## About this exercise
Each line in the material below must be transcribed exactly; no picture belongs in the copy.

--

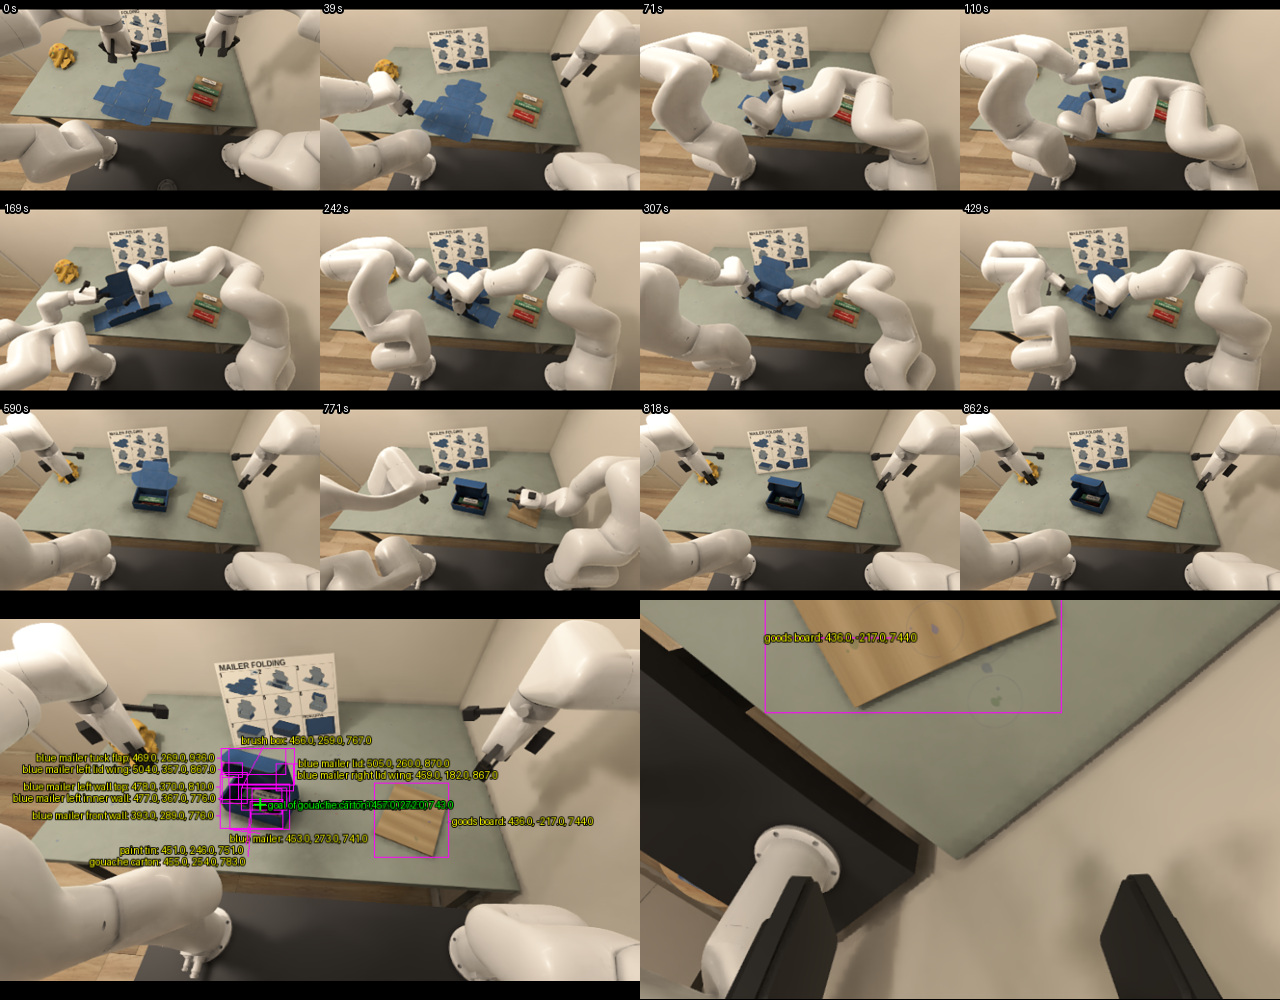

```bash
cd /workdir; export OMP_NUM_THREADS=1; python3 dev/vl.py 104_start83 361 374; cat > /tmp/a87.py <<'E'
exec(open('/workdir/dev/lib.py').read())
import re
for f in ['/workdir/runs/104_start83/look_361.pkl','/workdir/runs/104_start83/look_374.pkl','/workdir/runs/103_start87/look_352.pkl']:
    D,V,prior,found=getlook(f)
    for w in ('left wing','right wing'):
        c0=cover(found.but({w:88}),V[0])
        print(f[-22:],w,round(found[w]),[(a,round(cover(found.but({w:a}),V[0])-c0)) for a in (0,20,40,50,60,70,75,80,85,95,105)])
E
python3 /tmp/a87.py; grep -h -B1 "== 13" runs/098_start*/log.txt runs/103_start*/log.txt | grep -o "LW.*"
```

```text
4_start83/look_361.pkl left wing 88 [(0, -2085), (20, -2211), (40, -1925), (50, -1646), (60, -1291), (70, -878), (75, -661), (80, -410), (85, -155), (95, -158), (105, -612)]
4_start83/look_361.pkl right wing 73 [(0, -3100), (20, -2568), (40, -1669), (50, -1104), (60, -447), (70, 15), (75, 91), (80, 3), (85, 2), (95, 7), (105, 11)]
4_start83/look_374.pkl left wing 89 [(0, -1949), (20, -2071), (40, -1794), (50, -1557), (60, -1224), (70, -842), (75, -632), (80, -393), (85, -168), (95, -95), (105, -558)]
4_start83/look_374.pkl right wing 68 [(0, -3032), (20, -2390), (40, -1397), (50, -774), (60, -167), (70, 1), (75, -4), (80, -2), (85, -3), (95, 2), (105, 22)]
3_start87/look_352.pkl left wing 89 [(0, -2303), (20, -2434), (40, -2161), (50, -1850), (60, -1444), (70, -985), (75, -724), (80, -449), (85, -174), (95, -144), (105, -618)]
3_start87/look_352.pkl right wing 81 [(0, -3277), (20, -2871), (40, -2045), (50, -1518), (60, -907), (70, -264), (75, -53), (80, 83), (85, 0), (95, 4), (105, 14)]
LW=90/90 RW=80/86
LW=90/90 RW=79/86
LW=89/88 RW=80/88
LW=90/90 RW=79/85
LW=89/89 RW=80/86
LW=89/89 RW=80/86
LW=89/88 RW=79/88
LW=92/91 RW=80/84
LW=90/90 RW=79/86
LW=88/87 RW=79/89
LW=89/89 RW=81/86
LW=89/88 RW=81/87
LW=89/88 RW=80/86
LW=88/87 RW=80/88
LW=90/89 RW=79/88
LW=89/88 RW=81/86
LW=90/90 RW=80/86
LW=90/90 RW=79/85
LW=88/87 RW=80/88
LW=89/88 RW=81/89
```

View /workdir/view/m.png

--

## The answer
```bash
cd /workdir; export OMP_NUM_THREADS=1; python3 dev/vl.py 104_start83 361 374; cat > /tmp/a87.py <<'E'
exec(open('/workdir/dev/lib.py').read())
import re
for f in ['/workdir/runs/104_start83/look_361.pkl','/workdir/runs/104_start83/look_374.pkl','/workdir/runs/103_start87/look_352.pkl']:
    D,V,prior,found=getlook(f)
    for w in ('left wing','right wing'):
        c0=cover(found.but({w:88}),V[0])
        print(f[-22:],w,round(found[w]),[(a,round(cover(found.but({w:a}),V[0])-c0)) for a in (0,20,40,50,60,70,75,80,85,95,105)])
E
python3 /tmp/a87.py; grep -h -B1 "== 13" runs/098_start*/log.txt runs/103_start*/log.txt | grep -o "LW.*"
```

```text
4_start83/look_361.pkl left wing 88 [(0, -2085), (20, -2211), (40, -1925), (50, -1646), (60, -1291), (70, -878), (75, -661), (80, -410), (85, -155), (95, -158), (105, -612)]
4_start83/look_361.pkl right wing 73 [(0, -3100), (20, -2568), (40, -1669), (50, -1104), (60, -447), (70, 15), (75, 91), (80, 3), (85, 2), (95, 7), (105, 11)]
4_start83/look_374.pkl left wing 89 [(0, -1949), (20, -2071), (40, -1794), (50, -1557), (60, -1224), (70, -842), (75, -632), (80, -393), (85, -168), (95, -95), (105, -558)]
4_start83/look_374.pkl right wing 68 [(0, -3032), (20, -2390), (40, -1397), (50, -774), (60, -167), (70, 1), (75, -4), (80, -2), (85, -3), (95, 2), (105, 22)]
3_start87/look_352.pkl left wing 89 [(0, -2303), (20, -2434), (40, -2161), (50, -1850), (60, -1444), (70, -985), (75, -724), (80, -449), (85, -174), (95, -144), (105, -618)]
3_start87/look_352.pkl right wing 81 [(0, -3277), (20, -2871), (40, -2045), (50, -1518), (60, -907), (70, -264), (75, -53), (80, 83), (85, 0), (95, 4), (105, 14)]
LW=90/90 RW=80/86
LW=90/90 RW=79/86
LW=89/88 RW=80/88
LW=90/90 RW=79/85
LW=89/89 RW=80/86
LW=89/89 RW=80/86
LW=89/88 RW=79/88
LW=92/91 RW=80/84
LW=90/90 RW=79/86
LW=88/87 RW=79/89
LW=89/89 RW=81/86
LW=89/88 RW=81/87
LW=89/88 RW=80/86
LW=88/87 RW=80/88
LW=90/89 RW=79/88
LW=89/88 RW=81/86
LW=90/90 RW=80/86
LW=90/90 RW=79/85
LW=88/87 RW=80/88
LW=89/88 RW=81/89
```

View /workdir/view/m.png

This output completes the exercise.